Christ! Wasn't that a kick in the pants! Brenda had been a virgin when she'd spent that night with him. He knew that for sure because of the blood. Not a lot, but enough to know that he'd 'popped her cherry'.
"I'm sorry, I always thought that if she'd kept the baby, she'd have let you know, somehow. I mean, we all knew you were in the Air Force, I'm certain they could have located you."
"Yeah," he replied. He'd still been in training! Finding him wouldn't have been difficult. He'd have married her...hell, he'd planned on marrying her! After that night together, it was all he could think about! She'd been...distant...when she'd returned to school in September. She was carrying a heavy class schedule, so he'd convinced himself that she was just tired, completely focused on her studies. He tried to be the caring, supportive boyfriend. Seems there had been a damned good reason for her attitude. God, she must have hated him!
Then one night in late October, just a couple of days before Halloween, if he was remembering correctly, he'd trudged over to the dorm to see her in the pouring rain...and she was gone. Natalie had been stunned, had come back to the room to find Brenda and her things...gone. Just...gone. He'd been devastated. Calls to her home remained unanswered. The minute he spoke, asking for her, whoever picked up immediately slammed the phone down. His grades began to fall. By mid-terms he knew that graduating was a fifty-fifty proposition. In January he'd gone to the recruiter's office. By February, he was in boot camp. And had been chosen for special training.
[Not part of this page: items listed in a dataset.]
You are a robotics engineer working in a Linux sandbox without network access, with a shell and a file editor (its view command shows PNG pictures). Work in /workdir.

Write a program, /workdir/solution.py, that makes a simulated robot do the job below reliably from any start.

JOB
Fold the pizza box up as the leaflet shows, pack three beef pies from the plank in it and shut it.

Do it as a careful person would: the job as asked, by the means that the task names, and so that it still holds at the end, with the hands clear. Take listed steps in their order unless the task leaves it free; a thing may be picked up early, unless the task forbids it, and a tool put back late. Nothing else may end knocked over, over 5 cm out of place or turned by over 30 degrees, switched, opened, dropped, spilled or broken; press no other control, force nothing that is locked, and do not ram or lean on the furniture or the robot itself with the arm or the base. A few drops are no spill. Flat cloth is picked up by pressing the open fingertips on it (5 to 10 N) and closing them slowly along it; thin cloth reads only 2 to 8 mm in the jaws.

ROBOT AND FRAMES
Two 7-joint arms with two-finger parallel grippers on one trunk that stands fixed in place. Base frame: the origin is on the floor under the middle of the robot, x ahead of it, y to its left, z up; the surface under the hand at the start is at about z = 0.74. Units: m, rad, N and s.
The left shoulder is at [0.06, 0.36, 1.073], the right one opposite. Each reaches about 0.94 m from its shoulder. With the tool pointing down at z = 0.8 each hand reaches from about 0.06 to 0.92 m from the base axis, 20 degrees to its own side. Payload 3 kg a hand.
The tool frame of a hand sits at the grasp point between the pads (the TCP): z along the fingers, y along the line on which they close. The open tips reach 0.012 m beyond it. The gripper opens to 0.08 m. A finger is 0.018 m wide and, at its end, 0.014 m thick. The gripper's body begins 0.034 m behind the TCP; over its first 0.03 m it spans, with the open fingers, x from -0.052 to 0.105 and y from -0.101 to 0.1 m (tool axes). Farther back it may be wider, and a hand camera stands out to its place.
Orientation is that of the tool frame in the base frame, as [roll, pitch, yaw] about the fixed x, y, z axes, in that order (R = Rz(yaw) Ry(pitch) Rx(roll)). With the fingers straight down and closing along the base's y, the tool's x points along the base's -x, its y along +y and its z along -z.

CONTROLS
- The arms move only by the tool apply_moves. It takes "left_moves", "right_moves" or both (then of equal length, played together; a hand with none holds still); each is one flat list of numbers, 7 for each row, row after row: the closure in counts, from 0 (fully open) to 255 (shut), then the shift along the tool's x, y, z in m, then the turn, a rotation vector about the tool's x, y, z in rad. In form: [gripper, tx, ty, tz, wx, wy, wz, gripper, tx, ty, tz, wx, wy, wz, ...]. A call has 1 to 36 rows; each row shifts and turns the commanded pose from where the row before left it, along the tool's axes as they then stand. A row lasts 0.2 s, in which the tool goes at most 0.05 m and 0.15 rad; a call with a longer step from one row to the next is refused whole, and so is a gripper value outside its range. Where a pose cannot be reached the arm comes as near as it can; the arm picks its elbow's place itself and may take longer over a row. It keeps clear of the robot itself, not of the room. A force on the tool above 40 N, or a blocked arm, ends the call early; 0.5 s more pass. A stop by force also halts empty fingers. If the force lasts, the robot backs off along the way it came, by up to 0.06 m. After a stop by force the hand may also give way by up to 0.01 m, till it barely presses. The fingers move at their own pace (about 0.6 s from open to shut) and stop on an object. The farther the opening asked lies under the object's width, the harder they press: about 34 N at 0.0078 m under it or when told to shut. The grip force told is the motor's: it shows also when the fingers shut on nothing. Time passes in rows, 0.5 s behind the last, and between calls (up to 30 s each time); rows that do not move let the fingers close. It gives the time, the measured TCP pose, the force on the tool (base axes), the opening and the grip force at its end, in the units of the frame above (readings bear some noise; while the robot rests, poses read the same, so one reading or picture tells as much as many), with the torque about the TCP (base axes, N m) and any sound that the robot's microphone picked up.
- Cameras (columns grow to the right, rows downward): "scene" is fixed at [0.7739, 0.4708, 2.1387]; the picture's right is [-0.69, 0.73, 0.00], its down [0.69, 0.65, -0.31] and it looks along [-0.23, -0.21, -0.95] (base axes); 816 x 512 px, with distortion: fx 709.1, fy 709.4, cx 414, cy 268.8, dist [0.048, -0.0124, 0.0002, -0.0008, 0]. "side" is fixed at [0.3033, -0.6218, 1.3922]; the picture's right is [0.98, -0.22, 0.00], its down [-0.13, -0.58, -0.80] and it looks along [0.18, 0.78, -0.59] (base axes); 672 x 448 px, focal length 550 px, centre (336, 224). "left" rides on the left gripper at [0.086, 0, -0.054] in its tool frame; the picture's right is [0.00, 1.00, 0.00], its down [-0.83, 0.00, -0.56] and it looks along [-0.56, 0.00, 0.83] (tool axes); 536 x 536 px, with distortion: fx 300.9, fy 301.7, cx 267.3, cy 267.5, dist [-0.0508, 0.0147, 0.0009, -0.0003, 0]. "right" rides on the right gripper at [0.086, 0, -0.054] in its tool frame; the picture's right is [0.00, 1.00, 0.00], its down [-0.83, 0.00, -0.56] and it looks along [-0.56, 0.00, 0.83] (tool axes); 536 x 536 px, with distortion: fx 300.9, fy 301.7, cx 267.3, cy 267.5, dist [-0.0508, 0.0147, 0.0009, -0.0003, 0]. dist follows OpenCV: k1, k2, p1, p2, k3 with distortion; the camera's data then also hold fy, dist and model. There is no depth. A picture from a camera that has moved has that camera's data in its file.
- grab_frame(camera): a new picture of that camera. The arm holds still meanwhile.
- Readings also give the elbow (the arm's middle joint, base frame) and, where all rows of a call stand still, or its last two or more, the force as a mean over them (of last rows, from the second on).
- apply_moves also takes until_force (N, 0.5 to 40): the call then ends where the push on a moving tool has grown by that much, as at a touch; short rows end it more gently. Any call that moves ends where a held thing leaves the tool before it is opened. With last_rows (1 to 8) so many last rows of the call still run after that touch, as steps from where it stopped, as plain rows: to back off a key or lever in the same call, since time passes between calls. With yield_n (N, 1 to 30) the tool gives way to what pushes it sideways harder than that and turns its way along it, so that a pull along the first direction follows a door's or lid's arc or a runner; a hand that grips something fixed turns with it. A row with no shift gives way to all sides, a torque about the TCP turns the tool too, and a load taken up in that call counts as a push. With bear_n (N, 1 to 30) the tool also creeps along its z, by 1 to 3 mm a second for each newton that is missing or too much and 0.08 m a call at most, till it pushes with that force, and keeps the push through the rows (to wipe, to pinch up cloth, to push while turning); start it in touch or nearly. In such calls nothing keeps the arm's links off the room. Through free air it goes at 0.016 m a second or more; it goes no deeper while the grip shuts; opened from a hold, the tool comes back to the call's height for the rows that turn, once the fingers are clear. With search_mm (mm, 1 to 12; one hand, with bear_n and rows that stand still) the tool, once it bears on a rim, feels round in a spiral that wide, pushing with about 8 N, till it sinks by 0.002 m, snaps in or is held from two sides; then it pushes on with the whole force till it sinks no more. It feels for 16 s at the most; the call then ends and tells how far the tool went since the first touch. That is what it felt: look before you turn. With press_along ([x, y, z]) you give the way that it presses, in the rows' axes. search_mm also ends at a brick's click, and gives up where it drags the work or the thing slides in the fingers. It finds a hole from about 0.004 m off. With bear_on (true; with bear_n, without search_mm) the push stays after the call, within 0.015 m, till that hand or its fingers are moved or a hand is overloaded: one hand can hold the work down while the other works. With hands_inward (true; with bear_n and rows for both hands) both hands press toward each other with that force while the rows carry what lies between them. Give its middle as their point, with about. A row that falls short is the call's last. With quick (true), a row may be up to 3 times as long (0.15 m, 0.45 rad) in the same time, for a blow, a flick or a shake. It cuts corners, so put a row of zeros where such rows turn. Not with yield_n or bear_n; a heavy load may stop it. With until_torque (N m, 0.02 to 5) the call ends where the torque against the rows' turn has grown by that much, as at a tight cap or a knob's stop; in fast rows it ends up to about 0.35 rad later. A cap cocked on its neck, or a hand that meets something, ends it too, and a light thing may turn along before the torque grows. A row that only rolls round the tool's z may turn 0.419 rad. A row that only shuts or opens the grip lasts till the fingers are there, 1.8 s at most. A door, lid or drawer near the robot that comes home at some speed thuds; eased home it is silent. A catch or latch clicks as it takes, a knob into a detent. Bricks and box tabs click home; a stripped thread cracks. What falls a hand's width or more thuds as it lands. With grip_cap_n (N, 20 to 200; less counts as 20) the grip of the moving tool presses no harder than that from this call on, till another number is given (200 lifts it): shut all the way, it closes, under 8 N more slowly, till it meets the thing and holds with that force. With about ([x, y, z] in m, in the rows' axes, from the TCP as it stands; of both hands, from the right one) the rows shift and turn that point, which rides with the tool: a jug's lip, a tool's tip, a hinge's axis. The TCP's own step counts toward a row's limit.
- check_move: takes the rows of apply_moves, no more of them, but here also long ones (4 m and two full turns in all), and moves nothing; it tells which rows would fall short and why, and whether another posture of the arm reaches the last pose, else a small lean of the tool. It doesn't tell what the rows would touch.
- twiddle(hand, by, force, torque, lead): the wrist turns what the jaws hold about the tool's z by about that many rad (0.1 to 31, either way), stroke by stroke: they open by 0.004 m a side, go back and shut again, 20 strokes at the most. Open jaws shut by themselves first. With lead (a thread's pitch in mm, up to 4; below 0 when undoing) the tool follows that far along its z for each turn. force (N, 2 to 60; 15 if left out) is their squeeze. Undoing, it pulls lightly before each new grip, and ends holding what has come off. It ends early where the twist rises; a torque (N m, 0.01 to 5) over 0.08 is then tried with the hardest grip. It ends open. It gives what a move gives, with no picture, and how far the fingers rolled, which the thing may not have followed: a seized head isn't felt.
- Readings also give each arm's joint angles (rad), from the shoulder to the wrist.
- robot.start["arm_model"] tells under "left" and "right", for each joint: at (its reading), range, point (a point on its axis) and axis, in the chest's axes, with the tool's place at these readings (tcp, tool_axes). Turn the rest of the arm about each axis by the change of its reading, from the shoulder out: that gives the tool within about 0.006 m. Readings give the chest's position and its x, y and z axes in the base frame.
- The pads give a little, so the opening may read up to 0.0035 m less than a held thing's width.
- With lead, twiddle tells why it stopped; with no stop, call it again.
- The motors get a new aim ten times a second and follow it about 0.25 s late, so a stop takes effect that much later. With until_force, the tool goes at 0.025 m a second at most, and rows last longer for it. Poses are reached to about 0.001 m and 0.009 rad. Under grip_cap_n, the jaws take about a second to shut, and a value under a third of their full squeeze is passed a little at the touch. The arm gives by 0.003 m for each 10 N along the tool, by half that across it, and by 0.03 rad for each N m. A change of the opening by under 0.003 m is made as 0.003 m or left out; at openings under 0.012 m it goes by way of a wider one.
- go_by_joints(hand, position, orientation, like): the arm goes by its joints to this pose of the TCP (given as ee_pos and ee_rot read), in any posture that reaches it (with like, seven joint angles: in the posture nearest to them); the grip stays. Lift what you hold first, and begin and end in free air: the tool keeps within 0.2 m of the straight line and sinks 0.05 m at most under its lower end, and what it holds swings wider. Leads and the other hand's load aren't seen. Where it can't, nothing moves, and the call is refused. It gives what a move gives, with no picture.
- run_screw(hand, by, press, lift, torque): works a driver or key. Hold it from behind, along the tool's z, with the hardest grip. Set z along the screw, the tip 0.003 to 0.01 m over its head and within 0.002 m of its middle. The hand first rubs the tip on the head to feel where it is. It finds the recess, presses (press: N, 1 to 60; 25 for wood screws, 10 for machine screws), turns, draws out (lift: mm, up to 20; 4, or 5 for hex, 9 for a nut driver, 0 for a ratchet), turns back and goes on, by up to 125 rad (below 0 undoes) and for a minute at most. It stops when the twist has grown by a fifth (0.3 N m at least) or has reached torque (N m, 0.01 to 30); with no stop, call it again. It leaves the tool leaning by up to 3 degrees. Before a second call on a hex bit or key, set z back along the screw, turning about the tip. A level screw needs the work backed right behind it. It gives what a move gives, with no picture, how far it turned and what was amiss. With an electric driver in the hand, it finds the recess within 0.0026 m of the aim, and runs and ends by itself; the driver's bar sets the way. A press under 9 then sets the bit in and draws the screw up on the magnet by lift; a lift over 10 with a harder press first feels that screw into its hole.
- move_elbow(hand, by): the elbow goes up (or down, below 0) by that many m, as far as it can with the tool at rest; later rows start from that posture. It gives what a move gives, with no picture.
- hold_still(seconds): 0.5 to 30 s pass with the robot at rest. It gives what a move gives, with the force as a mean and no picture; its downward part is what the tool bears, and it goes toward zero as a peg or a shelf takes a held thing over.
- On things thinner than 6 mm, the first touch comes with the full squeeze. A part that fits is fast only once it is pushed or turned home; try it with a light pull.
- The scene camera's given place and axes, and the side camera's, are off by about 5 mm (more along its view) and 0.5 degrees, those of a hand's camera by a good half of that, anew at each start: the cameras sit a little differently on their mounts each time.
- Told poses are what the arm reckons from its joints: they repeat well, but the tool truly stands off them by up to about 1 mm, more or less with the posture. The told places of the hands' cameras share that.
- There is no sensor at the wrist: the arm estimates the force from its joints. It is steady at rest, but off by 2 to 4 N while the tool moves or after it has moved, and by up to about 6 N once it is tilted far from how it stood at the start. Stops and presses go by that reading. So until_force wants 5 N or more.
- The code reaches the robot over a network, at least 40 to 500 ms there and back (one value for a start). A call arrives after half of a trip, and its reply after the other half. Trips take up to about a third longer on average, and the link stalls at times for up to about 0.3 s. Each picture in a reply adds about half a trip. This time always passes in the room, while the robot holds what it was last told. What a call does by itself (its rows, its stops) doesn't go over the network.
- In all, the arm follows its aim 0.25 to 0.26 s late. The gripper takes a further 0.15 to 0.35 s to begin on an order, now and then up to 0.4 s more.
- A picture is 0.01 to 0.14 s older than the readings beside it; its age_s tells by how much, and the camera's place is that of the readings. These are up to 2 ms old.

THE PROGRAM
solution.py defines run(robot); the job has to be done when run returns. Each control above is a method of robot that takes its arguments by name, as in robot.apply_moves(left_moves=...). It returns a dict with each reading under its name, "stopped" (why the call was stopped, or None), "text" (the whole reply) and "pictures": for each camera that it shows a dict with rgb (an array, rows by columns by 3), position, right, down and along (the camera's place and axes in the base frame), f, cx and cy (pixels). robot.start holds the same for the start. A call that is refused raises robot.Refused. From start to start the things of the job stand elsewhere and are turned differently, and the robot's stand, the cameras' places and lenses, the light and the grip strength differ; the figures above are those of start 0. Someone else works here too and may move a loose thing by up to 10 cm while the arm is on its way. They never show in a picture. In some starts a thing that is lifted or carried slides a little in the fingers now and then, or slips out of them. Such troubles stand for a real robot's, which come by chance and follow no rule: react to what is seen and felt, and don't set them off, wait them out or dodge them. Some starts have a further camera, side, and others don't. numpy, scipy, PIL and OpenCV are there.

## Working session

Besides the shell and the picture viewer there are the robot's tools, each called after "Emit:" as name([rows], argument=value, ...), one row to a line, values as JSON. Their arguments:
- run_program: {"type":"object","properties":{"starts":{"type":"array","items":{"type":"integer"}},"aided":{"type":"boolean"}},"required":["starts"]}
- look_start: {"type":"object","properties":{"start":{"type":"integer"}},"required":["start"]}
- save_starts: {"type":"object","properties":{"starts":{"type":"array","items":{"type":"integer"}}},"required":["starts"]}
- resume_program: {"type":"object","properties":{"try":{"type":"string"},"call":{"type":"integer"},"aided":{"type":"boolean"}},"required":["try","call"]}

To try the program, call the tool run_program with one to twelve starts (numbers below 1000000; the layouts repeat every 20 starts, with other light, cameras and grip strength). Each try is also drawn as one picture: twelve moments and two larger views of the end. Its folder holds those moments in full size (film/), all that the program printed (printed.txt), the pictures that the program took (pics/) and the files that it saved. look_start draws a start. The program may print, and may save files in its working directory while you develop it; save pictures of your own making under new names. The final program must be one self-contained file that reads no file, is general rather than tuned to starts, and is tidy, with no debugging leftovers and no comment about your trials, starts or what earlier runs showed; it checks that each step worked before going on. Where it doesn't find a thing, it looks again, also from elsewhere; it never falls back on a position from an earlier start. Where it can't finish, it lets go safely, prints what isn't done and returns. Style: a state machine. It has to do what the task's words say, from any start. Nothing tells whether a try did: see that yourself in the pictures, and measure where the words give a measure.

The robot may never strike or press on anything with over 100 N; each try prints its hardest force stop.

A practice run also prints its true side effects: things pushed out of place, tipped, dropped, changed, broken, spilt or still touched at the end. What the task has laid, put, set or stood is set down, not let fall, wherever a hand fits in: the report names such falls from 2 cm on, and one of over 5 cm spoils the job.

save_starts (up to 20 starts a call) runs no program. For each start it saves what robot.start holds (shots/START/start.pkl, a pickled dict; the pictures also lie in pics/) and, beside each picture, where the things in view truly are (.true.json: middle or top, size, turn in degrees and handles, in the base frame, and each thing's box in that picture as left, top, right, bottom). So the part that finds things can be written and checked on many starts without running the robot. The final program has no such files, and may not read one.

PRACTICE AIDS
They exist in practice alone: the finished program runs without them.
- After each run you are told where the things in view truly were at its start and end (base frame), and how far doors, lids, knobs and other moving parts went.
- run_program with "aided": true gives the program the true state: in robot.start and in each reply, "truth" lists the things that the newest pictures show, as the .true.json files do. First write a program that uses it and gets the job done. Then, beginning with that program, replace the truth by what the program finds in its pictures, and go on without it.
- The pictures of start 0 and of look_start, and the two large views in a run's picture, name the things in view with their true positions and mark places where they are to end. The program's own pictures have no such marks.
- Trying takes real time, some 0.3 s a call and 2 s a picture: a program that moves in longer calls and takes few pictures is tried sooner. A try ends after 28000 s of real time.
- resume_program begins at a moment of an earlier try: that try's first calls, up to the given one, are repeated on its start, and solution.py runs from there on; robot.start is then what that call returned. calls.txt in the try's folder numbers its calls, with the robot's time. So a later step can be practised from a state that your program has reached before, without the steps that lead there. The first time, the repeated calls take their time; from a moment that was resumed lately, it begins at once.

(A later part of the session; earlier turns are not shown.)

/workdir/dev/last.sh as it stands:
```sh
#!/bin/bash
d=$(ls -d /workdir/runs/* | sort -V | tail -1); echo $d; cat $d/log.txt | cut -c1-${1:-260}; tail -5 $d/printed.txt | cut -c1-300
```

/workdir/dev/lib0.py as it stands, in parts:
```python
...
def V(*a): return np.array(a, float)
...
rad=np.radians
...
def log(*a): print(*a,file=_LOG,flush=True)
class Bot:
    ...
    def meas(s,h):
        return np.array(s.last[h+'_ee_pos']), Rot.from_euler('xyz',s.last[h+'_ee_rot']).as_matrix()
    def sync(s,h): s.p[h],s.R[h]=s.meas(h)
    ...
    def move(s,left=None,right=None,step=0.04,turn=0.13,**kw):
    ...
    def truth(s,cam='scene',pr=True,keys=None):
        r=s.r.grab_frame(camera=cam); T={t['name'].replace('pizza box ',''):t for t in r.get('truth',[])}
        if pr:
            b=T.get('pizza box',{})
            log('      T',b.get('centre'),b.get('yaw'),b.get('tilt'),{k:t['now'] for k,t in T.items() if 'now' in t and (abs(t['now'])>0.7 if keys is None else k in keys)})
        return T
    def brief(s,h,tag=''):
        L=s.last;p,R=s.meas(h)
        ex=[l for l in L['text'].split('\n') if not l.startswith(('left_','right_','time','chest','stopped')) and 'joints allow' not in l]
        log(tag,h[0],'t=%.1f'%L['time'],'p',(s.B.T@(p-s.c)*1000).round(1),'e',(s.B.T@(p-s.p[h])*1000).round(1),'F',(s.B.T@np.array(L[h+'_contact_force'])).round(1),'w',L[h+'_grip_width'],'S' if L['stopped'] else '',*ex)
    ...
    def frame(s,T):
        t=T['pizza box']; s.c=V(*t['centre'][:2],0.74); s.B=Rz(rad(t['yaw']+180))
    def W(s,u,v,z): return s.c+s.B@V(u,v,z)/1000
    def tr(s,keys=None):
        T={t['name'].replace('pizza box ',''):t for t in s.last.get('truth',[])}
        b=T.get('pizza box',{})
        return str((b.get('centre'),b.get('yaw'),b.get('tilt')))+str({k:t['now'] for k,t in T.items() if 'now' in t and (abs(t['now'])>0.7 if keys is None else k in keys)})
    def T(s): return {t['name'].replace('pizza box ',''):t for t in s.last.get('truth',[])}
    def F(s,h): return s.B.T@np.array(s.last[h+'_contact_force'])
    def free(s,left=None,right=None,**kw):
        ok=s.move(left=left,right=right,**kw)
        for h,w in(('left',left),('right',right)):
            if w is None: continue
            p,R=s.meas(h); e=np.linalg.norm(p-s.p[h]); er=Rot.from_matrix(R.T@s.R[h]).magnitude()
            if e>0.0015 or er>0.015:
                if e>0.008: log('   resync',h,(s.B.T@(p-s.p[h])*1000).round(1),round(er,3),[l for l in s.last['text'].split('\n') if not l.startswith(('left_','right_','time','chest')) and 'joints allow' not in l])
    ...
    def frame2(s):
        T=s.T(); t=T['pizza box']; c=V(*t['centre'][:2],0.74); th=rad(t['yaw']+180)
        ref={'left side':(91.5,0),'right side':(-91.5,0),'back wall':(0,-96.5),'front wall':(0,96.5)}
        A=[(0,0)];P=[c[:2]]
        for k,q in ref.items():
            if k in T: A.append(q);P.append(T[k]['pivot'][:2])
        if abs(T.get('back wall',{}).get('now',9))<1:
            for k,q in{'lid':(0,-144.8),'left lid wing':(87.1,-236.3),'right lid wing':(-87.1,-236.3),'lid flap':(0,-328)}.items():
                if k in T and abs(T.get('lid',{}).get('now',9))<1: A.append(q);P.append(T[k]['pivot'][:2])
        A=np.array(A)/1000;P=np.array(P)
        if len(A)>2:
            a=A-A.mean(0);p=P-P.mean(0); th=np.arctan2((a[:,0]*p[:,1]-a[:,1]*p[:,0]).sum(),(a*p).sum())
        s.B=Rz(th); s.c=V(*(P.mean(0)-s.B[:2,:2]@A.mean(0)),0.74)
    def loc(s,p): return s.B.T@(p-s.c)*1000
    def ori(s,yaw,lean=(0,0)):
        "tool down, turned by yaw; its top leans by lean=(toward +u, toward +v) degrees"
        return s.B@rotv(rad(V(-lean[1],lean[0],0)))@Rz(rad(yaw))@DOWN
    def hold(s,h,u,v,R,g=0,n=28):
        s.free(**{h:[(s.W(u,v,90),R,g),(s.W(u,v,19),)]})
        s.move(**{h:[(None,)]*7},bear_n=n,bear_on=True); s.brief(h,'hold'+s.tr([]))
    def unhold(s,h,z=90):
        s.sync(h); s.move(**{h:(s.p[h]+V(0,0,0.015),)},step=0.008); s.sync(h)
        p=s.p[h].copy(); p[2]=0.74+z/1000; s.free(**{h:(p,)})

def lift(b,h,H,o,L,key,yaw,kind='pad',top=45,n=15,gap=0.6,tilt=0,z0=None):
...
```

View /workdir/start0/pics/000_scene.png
"That's why you joined the Air Force," Natalie said, her eyes widening with insight.
"One of the reasons, yeah," he admitted. Probably the single largest contributing factor, if he were honest with himself.
She sat there staring at her glass. It was better than looking at his face...the pain...the shock in his blue eyes. Why in the hell hadn't she just kept her mouth shut? She hadn't even let the man get inside the door before she was telling him about the child he'd fathered. The child he'd never known about. For all she knew, he was married and had half a dozen kids and a few grandkids! Why had she opened her mouth? "Look, I'm sorry to have dumped all of this on you like this. I just...I guess I always thought that you knew...that Brenda would have contacted you."
"Well, she didn't." He tossed back the last of his drink. Felt it burning in his stomach. He reached for the name tag on his jacket, pulled it off and folded it in half. "You'll understand if I don't feel like going back up there."
She nodded.
"Don't know why I was invited in the first place," he muttered. "I didn't even graduate!"
"Gary, if...if you ever need to talk..." She opened her purse, pulled out a business card. Wrote a number on the back. "That's my home phone. Any time."
"It's not necessary but...thanks." Numb fingers tucked the card into his shirt pocket.
She gave a bitter laugh. "I figure I owe you, after what I've just done!"
He didn't say a word. Didn't even acknowledge that she'd spoken. He stood up, managed to get his legs to work well enough to carry him back to the rental car. He dropped down into the seat. Out there, somewhere, was his kid. A part of him. What a fucking kick in the pants!